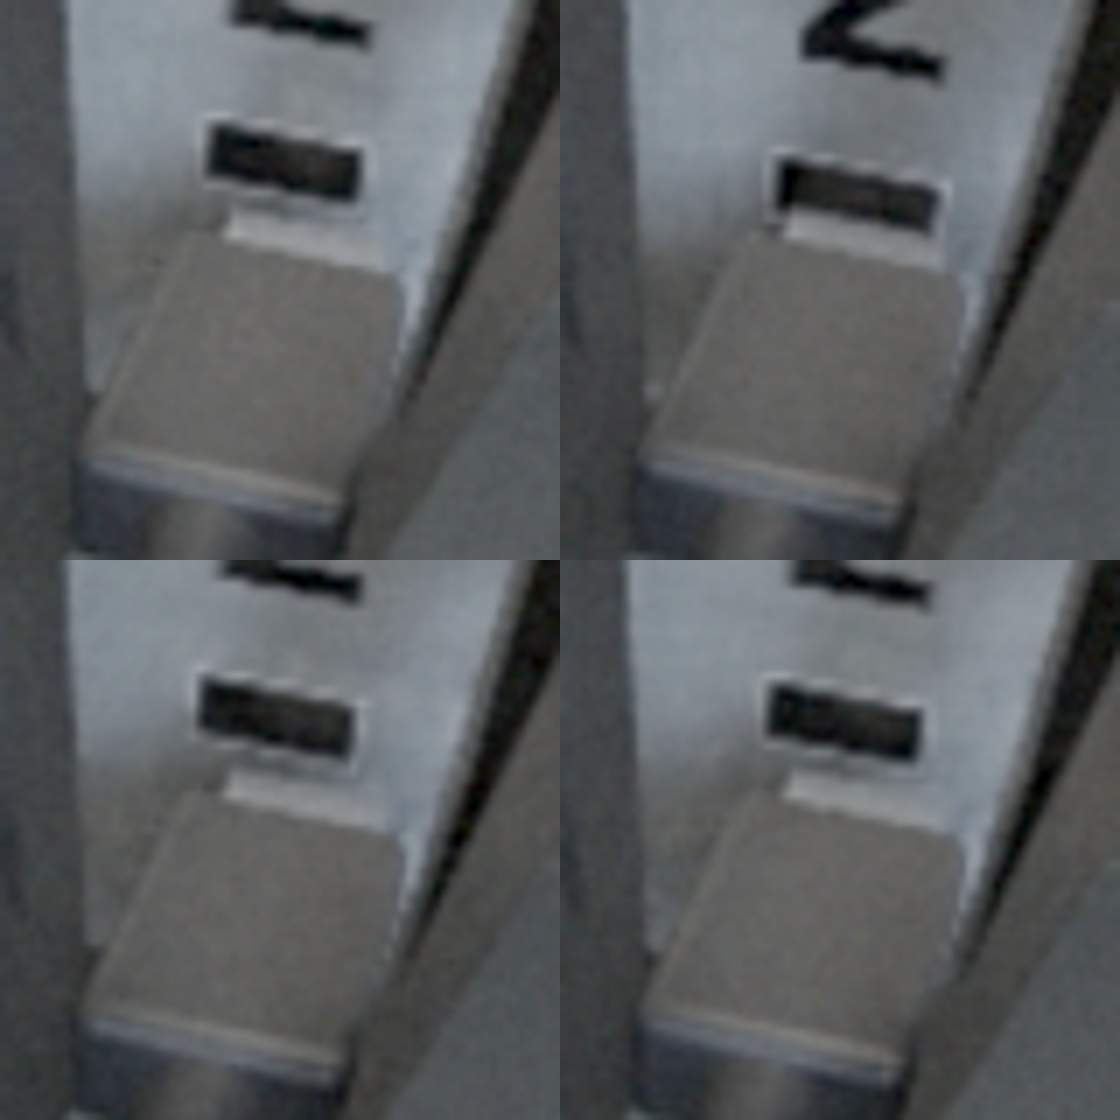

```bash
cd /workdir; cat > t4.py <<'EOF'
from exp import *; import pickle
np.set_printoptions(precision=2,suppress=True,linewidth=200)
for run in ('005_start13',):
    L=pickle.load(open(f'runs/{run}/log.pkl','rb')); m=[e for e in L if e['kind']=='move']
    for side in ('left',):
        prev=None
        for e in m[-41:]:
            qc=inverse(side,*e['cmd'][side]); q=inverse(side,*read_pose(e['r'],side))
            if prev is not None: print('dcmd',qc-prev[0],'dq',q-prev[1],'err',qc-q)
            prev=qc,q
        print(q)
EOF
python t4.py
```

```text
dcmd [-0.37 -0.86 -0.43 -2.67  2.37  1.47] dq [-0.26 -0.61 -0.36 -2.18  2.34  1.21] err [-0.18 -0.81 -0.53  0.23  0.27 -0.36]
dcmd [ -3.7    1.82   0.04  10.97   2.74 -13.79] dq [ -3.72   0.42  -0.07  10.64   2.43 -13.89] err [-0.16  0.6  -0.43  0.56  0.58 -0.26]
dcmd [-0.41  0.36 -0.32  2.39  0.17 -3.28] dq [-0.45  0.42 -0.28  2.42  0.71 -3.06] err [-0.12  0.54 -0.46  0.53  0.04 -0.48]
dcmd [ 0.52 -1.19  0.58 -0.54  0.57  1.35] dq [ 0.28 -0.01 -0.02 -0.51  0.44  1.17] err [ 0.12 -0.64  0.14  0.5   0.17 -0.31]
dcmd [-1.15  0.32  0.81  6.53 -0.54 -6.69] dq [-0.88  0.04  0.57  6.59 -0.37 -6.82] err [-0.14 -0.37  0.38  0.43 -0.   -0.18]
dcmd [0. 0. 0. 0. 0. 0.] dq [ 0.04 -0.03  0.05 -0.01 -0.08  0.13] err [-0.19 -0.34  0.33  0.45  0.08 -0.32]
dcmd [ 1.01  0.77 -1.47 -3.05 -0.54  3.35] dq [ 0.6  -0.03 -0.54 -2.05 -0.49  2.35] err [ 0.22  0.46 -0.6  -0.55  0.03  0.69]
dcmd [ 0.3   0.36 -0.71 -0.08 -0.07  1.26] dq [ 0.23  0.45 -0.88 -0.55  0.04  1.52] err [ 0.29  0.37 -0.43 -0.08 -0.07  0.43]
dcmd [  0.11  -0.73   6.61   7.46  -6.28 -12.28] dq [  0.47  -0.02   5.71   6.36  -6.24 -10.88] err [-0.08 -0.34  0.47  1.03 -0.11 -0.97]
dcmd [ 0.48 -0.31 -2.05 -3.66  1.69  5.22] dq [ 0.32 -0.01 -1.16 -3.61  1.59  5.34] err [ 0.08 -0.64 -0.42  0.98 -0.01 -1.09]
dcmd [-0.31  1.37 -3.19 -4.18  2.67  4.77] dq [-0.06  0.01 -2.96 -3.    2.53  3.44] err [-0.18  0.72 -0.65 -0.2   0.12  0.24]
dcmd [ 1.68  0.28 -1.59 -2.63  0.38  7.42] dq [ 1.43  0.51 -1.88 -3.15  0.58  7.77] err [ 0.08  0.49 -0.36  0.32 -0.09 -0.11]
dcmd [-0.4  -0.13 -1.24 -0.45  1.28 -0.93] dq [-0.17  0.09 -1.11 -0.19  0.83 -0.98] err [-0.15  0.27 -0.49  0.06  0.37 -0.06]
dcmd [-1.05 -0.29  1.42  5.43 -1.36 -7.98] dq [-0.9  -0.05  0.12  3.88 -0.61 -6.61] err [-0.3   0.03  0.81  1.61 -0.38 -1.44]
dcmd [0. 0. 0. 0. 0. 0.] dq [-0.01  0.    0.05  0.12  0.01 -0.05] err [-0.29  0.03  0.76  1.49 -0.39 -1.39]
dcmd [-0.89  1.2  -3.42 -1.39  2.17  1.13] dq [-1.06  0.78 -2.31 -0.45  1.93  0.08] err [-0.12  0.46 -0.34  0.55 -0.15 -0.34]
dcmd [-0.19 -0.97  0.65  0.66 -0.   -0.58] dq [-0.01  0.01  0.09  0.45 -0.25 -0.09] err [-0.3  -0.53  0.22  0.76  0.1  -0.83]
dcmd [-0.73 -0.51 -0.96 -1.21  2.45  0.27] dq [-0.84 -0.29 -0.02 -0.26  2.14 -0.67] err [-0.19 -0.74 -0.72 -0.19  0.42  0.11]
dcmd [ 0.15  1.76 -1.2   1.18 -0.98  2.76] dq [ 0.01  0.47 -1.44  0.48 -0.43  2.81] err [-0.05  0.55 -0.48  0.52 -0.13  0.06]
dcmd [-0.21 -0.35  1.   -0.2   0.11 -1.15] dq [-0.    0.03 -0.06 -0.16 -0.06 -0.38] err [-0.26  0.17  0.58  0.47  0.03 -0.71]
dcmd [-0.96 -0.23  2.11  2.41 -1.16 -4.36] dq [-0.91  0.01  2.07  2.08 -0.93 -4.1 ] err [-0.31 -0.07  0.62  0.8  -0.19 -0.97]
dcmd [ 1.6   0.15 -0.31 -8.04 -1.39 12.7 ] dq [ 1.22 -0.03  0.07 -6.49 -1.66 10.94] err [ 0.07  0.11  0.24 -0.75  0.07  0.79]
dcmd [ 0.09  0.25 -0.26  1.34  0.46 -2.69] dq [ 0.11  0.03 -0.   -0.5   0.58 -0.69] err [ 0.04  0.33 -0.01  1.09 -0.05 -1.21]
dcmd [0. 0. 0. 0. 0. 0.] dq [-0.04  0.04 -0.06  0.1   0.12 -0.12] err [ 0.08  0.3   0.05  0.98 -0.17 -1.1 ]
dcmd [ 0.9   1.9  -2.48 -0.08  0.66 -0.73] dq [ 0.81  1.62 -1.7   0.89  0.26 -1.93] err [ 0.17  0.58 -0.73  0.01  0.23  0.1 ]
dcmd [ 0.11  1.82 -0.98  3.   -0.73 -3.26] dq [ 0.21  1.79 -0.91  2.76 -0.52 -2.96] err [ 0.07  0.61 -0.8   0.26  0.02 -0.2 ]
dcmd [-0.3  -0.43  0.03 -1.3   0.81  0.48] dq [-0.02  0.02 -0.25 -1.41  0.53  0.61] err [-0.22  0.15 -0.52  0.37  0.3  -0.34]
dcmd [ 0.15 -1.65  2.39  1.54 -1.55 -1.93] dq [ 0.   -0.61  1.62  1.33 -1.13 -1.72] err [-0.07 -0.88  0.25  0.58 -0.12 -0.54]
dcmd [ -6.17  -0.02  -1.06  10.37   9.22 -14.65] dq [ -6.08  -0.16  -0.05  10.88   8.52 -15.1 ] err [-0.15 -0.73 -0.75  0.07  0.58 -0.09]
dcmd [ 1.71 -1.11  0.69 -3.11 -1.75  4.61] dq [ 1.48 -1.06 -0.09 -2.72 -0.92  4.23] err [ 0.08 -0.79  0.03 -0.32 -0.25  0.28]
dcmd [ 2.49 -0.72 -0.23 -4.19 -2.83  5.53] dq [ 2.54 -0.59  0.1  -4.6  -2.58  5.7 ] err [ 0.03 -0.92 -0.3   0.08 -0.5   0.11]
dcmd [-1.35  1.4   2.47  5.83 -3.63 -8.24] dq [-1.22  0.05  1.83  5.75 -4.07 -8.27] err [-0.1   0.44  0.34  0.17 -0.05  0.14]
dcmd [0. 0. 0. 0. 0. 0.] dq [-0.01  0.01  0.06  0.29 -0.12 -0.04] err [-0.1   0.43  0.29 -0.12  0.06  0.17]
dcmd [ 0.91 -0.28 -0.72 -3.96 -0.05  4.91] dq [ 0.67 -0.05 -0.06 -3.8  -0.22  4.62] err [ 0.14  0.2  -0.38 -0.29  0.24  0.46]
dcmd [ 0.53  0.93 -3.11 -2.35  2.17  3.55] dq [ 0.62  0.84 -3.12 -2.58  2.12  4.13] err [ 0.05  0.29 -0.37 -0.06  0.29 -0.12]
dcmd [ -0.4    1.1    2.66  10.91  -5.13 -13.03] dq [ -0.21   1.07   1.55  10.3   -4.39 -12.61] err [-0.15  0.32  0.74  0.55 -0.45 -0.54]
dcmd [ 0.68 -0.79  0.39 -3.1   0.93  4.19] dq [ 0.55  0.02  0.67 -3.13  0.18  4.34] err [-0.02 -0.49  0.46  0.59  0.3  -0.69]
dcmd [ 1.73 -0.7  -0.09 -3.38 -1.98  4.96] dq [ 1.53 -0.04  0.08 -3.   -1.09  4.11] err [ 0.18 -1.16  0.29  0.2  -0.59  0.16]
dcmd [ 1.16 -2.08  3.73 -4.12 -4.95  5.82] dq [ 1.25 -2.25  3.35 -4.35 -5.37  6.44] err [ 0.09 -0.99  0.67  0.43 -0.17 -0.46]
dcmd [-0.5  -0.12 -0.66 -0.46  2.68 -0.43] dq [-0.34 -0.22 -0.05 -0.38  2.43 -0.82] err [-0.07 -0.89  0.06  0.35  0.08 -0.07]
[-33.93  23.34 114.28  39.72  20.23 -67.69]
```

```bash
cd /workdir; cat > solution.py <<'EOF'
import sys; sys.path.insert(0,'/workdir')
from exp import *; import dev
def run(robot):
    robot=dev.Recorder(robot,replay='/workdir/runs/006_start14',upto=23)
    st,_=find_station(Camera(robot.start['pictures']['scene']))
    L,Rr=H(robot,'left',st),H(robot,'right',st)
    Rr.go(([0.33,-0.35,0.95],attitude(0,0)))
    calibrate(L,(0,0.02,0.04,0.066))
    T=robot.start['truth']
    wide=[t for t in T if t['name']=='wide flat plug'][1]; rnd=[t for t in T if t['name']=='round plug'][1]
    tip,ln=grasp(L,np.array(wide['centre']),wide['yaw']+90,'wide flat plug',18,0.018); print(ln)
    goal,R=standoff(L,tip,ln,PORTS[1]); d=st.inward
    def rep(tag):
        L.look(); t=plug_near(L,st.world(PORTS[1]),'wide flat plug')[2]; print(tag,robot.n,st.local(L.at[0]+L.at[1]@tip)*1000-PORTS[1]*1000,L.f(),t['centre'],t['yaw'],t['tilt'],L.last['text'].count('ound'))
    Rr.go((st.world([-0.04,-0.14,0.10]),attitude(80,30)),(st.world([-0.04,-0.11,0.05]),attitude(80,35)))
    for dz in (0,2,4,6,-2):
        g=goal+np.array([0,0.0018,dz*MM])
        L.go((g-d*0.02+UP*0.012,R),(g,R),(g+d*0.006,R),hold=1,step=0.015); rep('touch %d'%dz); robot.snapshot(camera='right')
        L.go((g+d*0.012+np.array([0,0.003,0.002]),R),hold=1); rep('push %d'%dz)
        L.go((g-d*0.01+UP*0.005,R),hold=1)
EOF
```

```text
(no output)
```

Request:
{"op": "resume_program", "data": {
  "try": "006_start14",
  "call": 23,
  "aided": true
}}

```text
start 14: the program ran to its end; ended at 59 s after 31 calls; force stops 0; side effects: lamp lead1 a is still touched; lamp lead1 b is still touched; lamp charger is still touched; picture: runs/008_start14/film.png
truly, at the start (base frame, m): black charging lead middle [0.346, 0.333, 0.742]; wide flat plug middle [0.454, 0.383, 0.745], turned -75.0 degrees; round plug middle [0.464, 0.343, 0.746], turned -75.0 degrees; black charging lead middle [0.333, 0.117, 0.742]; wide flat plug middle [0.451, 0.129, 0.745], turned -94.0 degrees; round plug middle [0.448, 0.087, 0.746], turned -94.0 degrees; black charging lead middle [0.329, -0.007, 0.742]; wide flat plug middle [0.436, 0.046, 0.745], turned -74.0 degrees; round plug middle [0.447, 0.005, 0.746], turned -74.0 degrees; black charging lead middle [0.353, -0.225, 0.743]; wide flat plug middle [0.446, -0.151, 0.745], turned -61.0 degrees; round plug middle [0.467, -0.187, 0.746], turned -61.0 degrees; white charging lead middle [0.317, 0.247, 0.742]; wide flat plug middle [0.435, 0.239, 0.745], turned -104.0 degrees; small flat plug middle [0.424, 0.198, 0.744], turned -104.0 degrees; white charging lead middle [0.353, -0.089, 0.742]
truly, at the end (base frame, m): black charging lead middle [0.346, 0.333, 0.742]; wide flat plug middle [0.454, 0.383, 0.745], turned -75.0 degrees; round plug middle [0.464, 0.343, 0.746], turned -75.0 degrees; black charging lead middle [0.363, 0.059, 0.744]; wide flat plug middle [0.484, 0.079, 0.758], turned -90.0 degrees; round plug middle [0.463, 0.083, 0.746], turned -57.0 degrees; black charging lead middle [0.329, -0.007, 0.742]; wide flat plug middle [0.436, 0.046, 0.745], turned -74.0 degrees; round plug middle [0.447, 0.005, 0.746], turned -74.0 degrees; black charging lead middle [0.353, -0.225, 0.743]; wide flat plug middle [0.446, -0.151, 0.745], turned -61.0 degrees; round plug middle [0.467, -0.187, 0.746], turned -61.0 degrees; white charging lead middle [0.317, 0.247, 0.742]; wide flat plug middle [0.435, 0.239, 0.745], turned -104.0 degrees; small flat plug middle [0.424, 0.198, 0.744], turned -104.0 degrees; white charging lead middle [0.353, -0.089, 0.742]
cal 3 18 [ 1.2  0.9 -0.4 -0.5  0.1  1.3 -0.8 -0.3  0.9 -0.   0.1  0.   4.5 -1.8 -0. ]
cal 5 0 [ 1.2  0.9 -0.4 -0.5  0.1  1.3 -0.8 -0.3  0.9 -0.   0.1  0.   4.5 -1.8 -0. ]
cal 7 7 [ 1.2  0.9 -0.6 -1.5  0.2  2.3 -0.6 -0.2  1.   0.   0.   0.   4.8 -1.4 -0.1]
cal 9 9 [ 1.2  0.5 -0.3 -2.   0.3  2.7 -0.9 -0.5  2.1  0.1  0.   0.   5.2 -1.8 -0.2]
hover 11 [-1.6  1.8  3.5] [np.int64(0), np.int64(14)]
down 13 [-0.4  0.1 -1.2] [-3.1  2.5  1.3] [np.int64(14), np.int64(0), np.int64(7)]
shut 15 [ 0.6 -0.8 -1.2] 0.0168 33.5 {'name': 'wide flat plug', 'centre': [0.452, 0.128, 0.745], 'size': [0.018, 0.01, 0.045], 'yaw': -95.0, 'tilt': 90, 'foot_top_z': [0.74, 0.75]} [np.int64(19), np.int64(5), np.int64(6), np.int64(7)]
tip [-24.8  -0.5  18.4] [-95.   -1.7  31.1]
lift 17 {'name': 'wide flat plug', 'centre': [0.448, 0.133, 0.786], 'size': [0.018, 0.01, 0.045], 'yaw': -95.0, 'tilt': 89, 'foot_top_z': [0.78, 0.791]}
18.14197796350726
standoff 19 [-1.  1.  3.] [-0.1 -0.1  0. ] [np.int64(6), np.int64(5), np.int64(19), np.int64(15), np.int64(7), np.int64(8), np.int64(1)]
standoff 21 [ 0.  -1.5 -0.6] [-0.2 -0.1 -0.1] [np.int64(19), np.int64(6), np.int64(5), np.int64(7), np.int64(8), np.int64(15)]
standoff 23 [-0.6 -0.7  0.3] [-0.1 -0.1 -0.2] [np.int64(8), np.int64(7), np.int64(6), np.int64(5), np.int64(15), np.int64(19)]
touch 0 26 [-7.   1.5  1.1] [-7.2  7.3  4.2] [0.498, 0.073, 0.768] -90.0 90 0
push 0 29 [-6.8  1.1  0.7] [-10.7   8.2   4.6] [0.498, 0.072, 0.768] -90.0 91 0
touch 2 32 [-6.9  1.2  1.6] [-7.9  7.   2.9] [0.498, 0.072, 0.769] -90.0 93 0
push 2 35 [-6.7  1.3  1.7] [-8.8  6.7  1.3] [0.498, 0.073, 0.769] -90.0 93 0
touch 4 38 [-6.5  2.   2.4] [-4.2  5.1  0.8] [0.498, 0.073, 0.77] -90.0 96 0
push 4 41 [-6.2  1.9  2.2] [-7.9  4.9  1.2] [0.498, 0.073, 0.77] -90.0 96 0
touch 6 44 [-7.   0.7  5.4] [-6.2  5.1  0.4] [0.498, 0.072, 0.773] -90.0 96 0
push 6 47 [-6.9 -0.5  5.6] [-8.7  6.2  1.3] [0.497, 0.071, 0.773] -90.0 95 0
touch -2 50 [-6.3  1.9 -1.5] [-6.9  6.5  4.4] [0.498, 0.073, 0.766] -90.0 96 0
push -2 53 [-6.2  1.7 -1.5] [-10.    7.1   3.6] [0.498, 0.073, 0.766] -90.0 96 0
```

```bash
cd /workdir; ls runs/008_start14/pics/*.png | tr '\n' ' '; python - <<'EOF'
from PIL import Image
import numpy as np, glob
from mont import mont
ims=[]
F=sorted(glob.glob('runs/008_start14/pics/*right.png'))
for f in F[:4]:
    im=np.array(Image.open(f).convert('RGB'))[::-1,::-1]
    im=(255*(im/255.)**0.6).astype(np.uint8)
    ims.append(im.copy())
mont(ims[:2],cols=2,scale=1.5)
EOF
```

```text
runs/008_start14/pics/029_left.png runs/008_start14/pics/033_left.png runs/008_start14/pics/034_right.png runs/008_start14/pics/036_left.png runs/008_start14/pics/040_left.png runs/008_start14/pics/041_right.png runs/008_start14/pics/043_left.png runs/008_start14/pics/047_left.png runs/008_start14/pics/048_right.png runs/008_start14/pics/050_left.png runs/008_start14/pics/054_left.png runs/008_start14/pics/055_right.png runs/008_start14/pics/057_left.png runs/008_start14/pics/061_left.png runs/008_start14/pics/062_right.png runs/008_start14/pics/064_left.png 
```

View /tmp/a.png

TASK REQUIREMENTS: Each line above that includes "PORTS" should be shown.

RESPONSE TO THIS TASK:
    goal,R=standoff(L,tip,ln,PORTS[1]); d=st.inward
        L.look(); t=plug_near(L,st.world(PORTS[1]),'wide flat plug')[2]; print(tag,robot.n,st.local(L.at[0]+L.at[1]@tip)*1000-PORTS[1]*1000,L.f(),t['centre'],t['yaw'],t['tilt'],L.last['text'].count('ound'))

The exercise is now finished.